As I was reading it, I came to realize how little most of us know about China and the Chinese people. I learned a lot, but probably only scratched the surface in my understanding of our global situation. I think it’ll be worth a reread in a couple months.
BRAVE NEW WORLD REVISITED
by Aldous Huxley
© 1958 I find it very interesting that Aldous Huxley wrote
Brave New World in 1931 with America in mind. On an earlier trip to the United States, he had been disgusted by America’s rampant consumerism, newly-emerging youth culture, and sexual permissiveness, hallmarks of the Roaring 20s. The United States had been experiencing a manufacturing boom, science and technology were rapidly expanding, and truly, a “brave new world” was arriving on the scene.
His dystopian novel
Brave New World “predicts” what the world of the future might look like if things continued on as they were in the early part of the 20th century. The story is set six centuries in the future, in a totalitarian World State whose amusement-addicted citizenry is kept docile and perfectly content by various forms of entertainment, methodical conditioning, and a drug called
soma.
In 1958, Huxley published this non-fiction “look back” at his classic to see how far we’d come in 27 years. He admits here that
“the prophecies made in 1931 are coming true much sooner than I thought they would.”
The novel
Brave New World was written before the rise of Adolf Hitler to supreme power in Germany. In 1958, Huxley writes a very interesting essay on the terrifyingly effective mind control methods Hitler used to manipulate the German people. He also ponders the widespread use of drugs back then, both prescription and illegal recreational ones, that people relied on to help them get through their unhappy, hectic lives.
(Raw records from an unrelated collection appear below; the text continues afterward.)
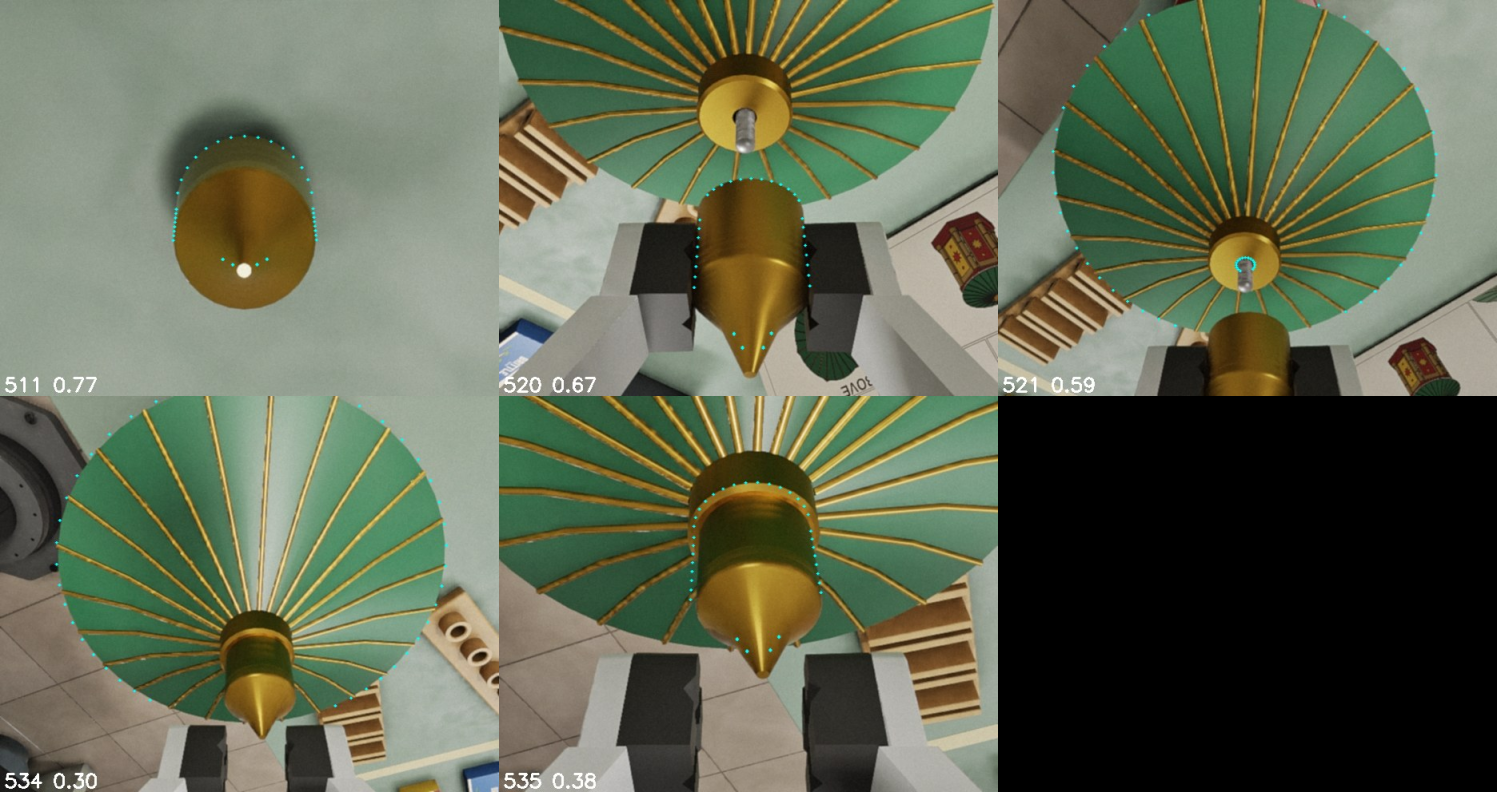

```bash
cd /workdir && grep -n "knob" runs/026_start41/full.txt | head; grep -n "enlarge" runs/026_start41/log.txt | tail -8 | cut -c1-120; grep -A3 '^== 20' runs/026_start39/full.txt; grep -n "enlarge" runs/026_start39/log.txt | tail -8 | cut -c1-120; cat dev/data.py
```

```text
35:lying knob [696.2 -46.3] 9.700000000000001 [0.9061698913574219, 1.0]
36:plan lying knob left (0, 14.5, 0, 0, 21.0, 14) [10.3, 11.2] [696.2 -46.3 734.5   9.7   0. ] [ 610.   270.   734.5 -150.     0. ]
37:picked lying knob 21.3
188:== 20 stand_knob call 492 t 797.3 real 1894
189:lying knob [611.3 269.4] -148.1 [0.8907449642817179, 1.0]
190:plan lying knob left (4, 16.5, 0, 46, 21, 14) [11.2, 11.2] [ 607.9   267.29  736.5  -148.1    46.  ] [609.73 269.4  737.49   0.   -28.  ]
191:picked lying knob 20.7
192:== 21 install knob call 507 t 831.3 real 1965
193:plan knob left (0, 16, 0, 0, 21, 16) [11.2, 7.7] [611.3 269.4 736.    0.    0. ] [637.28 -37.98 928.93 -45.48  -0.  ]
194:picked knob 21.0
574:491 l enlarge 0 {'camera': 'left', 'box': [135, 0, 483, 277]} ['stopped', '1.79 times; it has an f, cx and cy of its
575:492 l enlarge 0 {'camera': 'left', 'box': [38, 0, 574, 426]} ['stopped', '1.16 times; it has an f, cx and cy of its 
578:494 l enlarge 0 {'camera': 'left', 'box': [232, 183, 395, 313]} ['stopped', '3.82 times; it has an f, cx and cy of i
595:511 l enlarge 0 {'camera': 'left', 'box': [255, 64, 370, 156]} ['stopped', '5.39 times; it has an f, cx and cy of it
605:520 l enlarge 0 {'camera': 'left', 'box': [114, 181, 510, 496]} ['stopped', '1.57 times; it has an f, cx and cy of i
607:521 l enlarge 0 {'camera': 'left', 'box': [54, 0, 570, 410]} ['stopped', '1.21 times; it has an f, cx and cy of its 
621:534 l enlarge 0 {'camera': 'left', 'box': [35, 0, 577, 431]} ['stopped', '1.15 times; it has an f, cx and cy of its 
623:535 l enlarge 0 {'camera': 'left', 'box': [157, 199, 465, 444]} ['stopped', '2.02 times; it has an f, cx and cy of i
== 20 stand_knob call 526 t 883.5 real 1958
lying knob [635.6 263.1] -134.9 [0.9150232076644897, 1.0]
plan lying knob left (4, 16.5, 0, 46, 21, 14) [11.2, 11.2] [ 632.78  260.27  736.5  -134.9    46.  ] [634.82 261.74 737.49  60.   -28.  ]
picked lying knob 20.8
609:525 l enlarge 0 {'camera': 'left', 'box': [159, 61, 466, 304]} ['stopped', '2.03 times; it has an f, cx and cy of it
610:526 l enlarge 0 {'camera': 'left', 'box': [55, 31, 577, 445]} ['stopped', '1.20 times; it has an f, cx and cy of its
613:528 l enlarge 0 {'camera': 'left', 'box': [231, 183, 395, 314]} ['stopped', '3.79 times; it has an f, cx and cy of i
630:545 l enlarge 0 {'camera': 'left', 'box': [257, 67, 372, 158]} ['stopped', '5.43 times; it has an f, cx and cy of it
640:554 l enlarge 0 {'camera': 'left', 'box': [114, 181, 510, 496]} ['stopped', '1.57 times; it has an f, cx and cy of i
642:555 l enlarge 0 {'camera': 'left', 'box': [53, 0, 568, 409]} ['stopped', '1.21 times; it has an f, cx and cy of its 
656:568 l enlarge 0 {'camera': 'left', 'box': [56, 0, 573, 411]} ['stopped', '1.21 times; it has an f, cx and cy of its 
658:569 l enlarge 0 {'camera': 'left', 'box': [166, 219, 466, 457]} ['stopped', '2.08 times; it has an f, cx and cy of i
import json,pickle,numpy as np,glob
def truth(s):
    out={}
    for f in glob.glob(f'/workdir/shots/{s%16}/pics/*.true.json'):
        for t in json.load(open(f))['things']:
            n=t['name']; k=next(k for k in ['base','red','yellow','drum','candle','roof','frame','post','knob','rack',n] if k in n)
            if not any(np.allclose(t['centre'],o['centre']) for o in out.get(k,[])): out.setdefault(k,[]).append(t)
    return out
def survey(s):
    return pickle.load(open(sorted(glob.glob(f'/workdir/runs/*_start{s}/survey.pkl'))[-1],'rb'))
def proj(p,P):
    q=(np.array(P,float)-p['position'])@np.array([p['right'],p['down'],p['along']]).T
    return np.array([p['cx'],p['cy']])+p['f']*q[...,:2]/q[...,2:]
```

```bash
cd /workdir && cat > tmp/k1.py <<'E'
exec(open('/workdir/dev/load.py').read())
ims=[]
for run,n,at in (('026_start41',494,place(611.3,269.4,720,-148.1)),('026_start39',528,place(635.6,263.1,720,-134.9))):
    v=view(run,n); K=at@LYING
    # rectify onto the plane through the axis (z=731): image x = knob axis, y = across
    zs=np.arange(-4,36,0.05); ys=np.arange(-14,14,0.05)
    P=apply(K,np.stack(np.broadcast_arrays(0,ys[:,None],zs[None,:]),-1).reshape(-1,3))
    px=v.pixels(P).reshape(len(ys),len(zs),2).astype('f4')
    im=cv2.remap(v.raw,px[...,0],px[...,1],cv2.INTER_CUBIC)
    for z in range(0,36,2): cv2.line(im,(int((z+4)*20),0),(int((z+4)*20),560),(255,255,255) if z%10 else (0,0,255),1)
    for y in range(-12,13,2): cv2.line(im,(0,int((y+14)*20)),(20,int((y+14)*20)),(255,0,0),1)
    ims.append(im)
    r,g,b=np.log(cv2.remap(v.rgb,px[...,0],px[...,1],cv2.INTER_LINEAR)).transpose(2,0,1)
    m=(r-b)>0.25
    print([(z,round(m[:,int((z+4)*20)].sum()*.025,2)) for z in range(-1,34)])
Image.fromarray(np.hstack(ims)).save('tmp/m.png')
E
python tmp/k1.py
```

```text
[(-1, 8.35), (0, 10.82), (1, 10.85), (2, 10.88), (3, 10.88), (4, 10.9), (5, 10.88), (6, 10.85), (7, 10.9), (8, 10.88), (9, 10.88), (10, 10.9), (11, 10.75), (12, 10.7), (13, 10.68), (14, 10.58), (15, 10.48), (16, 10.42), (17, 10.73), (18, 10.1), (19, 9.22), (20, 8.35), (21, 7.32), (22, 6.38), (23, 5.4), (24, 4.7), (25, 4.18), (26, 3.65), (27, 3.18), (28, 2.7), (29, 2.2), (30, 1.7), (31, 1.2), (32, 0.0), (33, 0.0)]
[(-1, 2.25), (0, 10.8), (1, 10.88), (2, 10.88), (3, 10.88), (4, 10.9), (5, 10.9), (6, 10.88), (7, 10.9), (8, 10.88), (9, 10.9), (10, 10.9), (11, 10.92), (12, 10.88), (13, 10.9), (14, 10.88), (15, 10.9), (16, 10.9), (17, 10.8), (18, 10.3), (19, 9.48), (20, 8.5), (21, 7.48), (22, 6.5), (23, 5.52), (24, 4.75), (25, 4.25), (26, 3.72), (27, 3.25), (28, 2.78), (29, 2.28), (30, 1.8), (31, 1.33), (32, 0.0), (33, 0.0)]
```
The book actually stunned me, as the things that Huxley explained were already happening in the 27 years between his novel and his commentary --- those things are also happening (times 10, times 20, times 100?) in today’s modern world. Our own amusement-addicted citizens have been kept clueless about the controlling role Big Business and Big Government have played in our lives, starting with the Baby Boomers.
We grew up being daily brainwashed by the advertisements on TV, which convinced us to desire all the things we didn’t need, probably didn’t even want, and definitely couldn’t afford as we let buy-now-pay-later take over our lives. New and improved, we were fed a steady stream of products pouring forth from the factories, and we over-consumed because we could --- we had JOBS back then.
Huxley’s fear was that people would become so comfortable and so self-centered, they wouldn’t see their enslavement coming, because they would docilely go along with the program as long as their desires were being fulfilled.
This book,
Brave New World Revisited, could very well be Huxley’s most important work, if people would only take the time to read it. I especially encourage those who are presently reading, or who have already read the original
BNW, to follow-up with Huxley’s 1958 commentary on the book as a harbinger of things yet to come --- events in the real world that are unfolding at this very moment.. It can be
read, for free, on-line at
http://www.huxley.net/bnw-revisited/index.html
ALSO RECOMMENDED:
THE NEW WORLD ORDER (1939) by H. G. Wells
and
THE NEW WORLD ORDER (1991) by Pat Robertson
Fascinating contrast --- two sides of a hot-button political topic, the POVs of a socialist from the distant past and a Christian 50 years later.